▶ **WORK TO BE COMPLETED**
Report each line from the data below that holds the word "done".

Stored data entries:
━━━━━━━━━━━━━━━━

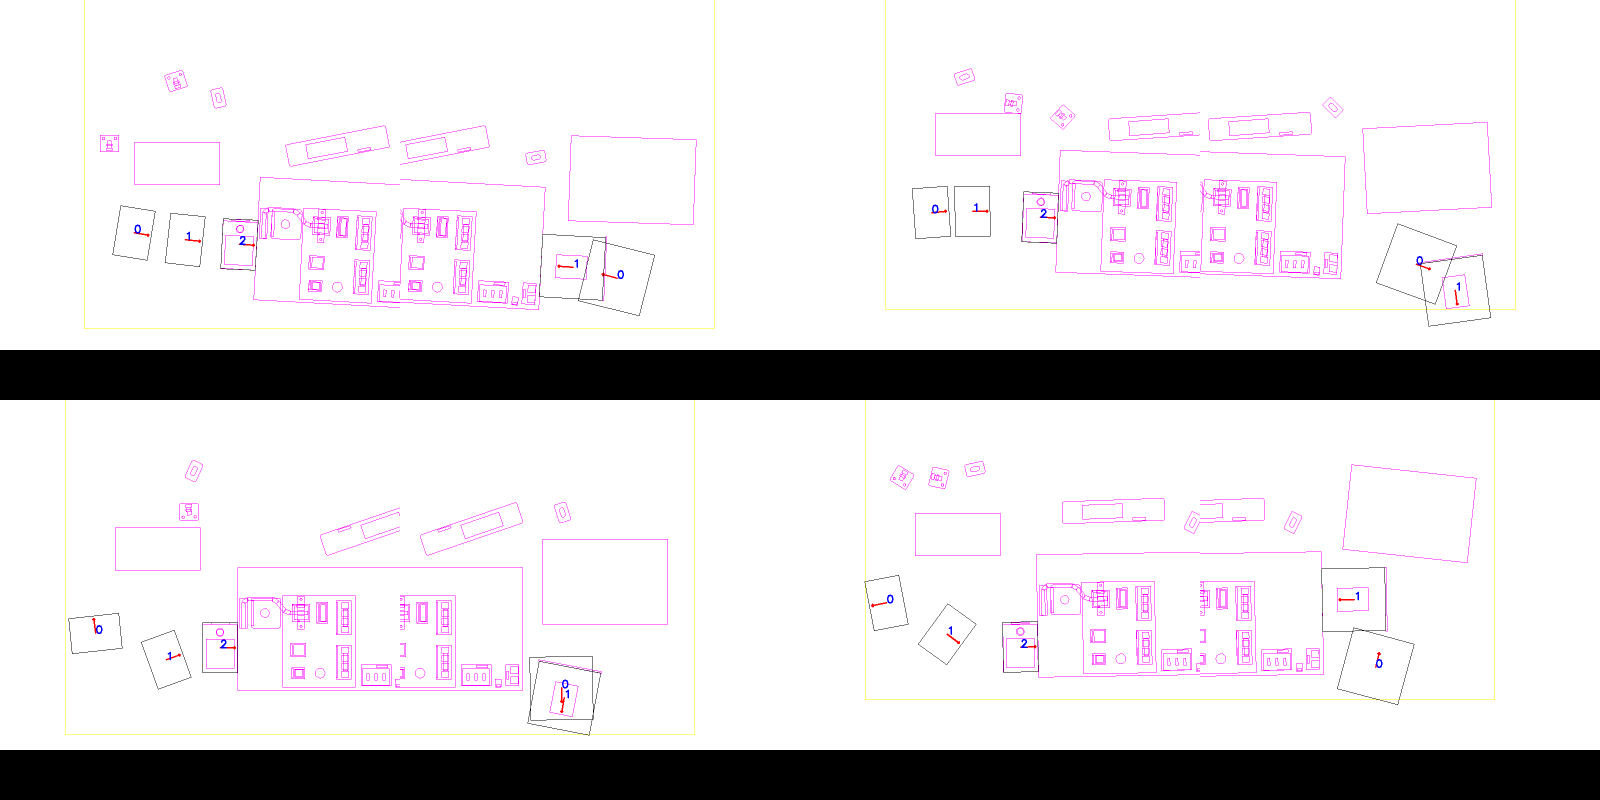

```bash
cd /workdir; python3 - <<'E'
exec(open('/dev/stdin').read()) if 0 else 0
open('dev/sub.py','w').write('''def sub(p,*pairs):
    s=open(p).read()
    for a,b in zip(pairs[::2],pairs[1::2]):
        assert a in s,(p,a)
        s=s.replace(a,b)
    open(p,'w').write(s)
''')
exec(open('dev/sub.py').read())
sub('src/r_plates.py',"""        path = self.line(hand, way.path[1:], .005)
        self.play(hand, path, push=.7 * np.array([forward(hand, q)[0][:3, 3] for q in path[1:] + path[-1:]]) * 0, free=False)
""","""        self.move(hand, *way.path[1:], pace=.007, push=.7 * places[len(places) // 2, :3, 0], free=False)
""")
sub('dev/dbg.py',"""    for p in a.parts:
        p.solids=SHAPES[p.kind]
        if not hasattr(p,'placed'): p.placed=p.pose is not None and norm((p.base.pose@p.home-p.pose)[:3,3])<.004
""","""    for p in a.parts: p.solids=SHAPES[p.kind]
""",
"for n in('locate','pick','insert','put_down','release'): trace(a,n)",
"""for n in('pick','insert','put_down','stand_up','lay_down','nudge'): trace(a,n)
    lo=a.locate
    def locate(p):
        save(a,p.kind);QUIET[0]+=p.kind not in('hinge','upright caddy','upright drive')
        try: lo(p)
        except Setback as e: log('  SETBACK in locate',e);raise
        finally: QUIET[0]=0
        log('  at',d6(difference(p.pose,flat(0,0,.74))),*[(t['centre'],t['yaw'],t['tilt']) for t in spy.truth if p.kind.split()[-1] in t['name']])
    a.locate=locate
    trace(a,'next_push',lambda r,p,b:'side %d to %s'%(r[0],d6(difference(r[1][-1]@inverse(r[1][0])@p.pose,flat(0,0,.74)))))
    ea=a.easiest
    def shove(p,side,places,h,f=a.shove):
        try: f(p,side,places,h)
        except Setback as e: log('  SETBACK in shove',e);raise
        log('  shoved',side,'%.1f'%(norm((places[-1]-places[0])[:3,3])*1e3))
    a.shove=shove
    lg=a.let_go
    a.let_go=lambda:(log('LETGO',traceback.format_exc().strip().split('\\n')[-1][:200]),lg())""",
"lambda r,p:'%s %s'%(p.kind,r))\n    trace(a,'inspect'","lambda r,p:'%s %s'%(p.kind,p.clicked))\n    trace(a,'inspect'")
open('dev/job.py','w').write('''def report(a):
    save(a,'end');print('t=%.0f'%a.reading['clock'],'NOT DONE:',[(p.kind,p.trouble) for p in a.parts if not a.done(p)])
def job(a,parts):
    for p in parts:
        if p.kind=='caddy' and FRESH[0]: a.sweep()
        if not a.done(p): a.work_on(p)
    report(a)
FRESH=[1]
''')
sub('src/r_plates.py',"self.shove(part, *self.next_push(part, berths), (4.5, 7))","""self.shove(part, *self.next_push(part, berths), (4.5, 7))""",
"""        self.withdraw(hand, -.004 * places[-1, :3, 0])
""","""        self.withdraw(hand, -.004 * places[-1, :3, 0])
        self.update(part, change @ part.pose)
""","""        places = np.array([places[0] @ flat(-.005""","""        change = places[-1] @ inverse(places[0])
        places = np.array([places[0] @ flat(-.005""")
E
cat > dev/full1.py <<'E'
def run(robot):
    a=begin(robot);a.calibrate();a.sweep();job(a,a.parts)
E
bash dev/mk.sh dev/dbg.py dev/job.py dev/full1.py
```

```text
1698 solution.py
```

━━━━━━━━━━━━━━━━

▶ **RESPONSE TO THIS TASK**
    save(a,'end');print('t=%.0f'%a.reading['clock'],'NOT DONE:',[(p.kind,p.trouble) for p in a.parts if not a.done(p)])
        if not a.done(p): a.work_on(p)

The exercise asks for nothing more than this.